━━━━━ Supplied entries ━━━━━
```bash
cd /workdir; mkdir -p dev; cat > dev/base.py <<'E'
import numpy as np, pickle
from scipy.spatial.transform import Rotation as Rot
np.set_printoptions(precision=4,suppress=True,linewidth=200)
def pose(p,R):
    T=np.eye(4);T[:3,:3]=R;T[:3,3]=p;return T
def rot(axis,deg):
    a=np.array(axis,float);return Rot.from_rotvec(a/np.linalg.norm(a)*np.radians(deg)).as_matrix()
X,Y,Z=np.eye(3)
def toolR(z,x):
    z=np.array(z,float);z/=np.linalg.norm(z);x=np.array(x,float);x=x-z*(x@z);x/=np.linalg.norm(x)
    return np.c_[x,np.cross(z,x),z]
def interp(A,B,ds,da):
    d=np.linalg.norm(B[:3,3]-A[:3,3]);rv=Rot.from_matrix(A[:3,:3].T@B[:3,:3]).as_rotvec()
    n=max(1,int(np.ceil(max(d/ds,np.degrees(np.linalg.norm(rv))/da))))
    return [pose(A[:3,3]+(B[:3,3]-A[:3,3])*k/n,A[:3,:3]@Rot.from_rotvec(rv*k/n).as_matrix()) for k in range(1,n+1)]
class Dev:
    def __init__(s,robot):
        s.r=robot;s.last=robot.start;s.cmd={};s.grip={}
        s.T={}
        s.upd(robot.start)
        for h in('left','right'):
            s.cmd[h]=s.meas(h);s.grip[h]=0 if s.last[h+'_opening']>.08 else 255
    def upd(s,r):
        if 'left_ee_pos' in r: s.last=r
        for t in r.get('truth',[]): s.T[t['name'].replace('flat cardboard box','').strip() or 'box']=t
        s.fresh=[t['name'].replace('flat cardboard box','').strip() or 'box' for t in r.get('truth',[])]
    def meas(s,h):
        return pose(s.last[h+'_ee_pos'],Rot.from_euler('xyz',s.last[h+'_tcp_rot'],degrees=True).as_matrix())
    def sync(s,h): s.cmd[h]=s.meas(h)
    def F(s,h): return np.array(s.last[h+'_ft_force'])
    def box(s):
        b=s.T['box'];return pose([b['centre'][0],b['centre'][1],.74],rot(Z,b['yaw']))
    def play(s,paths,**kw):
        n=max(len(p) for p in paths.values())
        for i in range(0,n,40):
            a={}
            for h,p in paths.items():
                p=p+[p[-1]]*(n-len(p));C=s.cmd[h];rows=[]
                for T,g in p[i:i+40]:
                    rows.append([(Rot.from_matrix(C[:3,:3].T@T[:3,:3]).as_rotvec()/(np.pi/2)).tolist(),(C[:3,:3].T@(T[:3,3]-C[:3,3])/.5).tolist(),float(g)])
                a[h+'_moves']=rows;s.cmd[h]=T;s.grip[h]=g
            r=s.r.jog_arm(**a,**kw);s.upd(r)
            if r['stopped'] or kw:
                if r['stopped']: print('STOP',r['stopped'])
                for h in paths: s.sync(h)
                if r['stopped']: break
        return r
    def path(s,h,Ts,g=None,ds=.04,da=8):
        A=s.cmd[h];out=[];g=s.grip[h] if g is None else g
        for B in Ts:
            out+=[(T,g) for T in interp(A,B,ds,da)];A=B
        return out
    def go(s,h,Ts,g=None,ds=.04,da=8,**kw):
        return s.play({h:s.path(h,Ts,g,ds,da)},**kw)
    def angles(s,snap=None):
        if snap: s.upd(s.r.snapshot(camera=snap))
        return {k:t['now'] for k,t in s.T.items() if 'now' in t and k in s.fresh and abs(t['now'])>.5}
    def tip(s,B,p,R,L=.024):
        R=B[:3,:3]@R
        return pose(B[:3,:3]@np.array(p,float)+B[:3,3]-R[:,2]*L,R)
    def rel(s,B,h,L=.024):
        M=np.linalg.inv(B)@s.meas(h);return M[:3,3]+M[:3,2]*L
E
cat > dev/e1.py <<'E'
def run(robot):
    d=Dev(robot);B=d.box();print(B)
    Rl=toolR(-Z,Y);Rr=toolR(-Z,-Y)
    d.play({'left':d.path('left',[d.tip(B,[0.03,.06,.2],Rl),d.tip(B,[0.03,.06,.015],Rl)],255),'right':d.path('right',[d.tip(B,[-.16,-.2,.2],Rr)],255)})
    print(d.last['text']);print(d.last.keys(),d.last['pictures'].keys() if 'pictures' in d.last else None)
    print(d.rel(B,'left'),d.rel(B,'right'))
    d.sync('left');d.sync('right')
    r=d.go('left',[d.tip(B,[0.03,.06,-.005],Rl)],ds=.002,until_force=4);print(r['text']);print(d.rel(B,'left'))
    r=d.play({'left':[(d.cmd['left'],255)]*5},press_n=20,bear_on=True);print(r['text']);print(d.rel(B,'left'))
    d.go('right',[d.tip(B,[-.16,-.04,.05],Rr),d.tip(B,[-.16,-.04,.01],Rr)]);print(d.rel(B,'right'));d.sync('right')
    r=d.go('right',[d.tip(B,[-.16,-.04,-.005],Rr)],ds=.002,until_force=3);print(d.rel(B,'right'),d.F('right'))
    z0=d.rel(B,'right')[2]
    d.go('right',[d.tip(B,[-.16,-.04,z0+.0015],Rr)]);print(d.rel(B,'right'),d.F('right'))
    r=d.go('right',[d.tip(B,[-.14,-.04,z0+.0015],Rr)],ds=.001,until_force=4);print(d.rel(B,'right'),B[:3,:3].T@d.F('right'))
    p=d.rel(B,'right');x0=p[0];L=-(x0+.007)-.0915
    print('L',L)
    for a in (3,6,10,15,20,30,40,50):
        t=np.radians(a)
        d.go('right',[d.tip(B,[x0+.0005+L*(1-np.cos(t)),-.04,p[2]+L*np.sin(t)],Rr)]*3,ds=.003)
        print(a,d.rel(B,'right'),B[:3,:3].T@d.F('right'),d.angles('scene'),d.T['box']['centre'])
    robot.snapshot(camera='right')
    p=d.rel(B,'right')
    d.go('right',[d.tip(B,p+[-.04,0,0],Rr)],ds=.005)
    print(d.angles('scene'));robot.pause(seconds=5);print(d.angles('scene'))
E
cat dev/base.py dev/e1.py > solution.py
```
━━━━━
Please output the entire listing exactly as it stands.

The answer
```bash
cd /workdir; mkdir -p dev; cat > dev/base.py <<'E'
import numpy as np, pickle
from scipy.spatial.transform import Rotation as Rot
np.set_printoptions(precision=4,suppress=True,linewidth=200)
def pose(p,R):
    T=np.eye(4);T[:3,:3]=R;T[:3,3]=p;return T
def rot(axis,deg):
    a=np.array(axis,float);return Rot.from_rotvec(a/np.linalg.norm(a)*np.radians(deg)).as_matrix()
X,Y,Z=np.eye(3)
def toolR(z,x):
    z=np.array(z,float);z/=np.linalg.norm(z);x=np.array(x,float);x=x-z*(x@z);x/=np.linalg.norm(x)
    return np.c_[x,np.cross(z,x),z]
def interp(A,B,ds,da):
    d=np.linalg.norm(B[:3,3]-A[:3,3]);rv=Rot.from_matrix(A[:3,:3].T@B[:3,:3]).as_rotvec()
    n=max(1,int(np.ceil(max(d/ds,np.degrees(np.linalg.norm(rv))/da))))
    return [pose(A[:3,3]+(B[:3,3]-A[:3,3])*k/n,A[:3,:3]@Rot.from_rotvec(rv*k/n).as_matrix()) for k in range(1,n+1)]
class Dev:
    def __init__(s,robot):
        s.r=robot;s.last=robot.start;s.cmd={};s.grip={}
        s.T={}
        s.upd(robot.start)
        for h in('left','right'):
            s.cmd[h]=s.meas(h);s.grip[h]=0 if s.last[h+'_opening']>.08 else 255
    def upd(s,r):
        if 'left_ee_pos' in r: s.last=r
        for t in r.get('truth',[]): s.T[t['name'].replace('flat cardboard box','').strip() or 'box']=t
        s.fresh=[t['name'].replace('flat cardboard box','').strip() or 'box' for t in r.get('truth',[])]
    def meas(s,h):
        return pose(s.last[h+'_ee_pos'],Rot.from_euler('xyz',s.last[h+'_tcp_rot'],degrees=True).as_matrix())
    def sync(s,h): s.cmd[h]=s.meas(h)
    def F(s,h): return np.array(s.last[h+'_ft_force'])
    def box(s):
        b=s.T['box'];return pose([b['centre'][0],b['centre'][1],.74],rot(Z,b['yaw']))
    def play(s,paths,**kw):
        n=max(len(p) for p in paths.values())
        for i in range(0,n,40):
            a={}
            for h,p in paths.items():
                p=p+[p[-1]]*(n-len(p));C=s.cmd[h];rows=[]
                for T,g in p[i:i+40]:
                    rows.append([(Rot.from_matrix(C[:3,:3].T@T[:3,:3]).as_rotvec()/(np.pi/2)).tolist(),(C[:3,:3].T@(T[:3,3]-C[:3,3])/.5).tolist(),float(g)])
                a[h+'_moves']=rows;s.cmd[h]=T;s.grip[h]=g
            r=s.r.jog_arm(**a,**kw);s.upd(r)
            if r['stopped'] or kw:
                if r['stopped']: print('STOP',r['stopped'])
                for h in paths: s.sync(h)
                if r['stopped']: break
        return r
    def path(s,h,Ts,g=None,ds=.04,da=8):
        A=s.cmd[h];out=[];g=s.grip[h] if g is None else g
        for B in Ts:
            out+=[(T,g) for T in interp(A,B,ds,da)];A=B
        return out
    def go(s,h,Ts,g=None,ds=.04,da=8,**kw):
        return s.play({h:s.path(h,Ts,g,ds,da)},**kw)
    def angles(s,snap=None):
        if snap: s.upd(s.r.snapshot(camera=snap))
        return {k:t['now'] for k,t in s.T.items() if 'now' in t and k in s.fresh and abs(t['now'])>.5}
    def tip(s,B,p,R,L=.024):
        R=B[:3,:3]@R
        return pose(B[:3,:3]@np.array(p,float)+B[:3,3]-R[:,2]*L,R)
    def rel(s,B,h,L=.024):
        M=np.linalg.inv(B)@s.meas(h);return M[:3,3]+M[:3,2]*L
E
cat > dev/e1.py <<'E'
def run(robot):
    d=Dev(robot);B=d.box();print(B)
    Rl=toolR(-Z,Y);Rr=toolR(-Z,-Y)
    d.play({'left':d.path('left',[d.tip(B,[0.03,.06,.2],Rl),d.tip(B,[0.03,.06,.015],Rl)],255),'right':d.path('right',[d.tip(B,[-.16,-.2,.2],Rr)],255)})
    print(d.last['text']);print(d.last.keys(),d.last['pictures'].keys() if 'pictures' in d.last else None)
    print(d.rel(B,'left'),d.rel(B,'right'))
    d.sync('left');d.sync('right')
    r=d.go('left',[d.tip(B,[0.03,.06,-.005],Rl)],ds=.002,until_force=4);print(r['text']);print(d.rel(B,'left'))
    r=d.play({'left':[(d.cmd['left'],255)]*5},press_n=20,bear_on=True);print(r['text']);print(d.rel(B,'left'))
    d.go('right',[d.tip(B,[-.16,-.04,.05],Rr),d.tip(B,[-.16,-.04,.01],Rr)]);print(d.rel(B,'right'));d.sync('right')
    r=d.go('right',[d.tip(B,[-.16,-.04,-.005],Rr)],ds=.002,until_force=3);print(d.rel(B,'right'),d.F('right'))
    z0=d.rel(B,'right')[2]
    d.go('right',[d.tip(B,[-.16,-.04,z0+.0015],Rr)]);print(d.rel(B,'right'),d.F('right'))
    r=d.go('right',[d.tip(B,[-.14,-.04,z0+.0015],Rr)],ds=.001,until_force=4);print(d.rel(B,'right'),B[:3,:3].T@d.F('right'))
    p=d.rel(B,'right');x0=p[0];L=-(x0+.007)-.0915
    print('L',L)
    for a in (3,6,10,15,20,30,40,50):
        t=np.radians(a)
        d.go('right',[d.tip(B,[x0+.0005+L*(1-np.cos(t)),-.04,p[2]+L*np.sin(t)],Rr)]*3,ds=.003)
        print(a,d.rel(B,'right'),B[:3,:3].T@d.F('right'),d.angles('scene'),d.T['box']['centre'])
    robot.snapshot(camera='right')
    p=d.rel(B,'right')
    d.go('right',[d.tip(B,p+[-.04,0,0],Rr)],ds=.005)
    print(d.angles('scene'));robot.pause(seconds=5);print(d.angles('scene'))
E
cat dev/base.py dev/e1.py > solution.py
```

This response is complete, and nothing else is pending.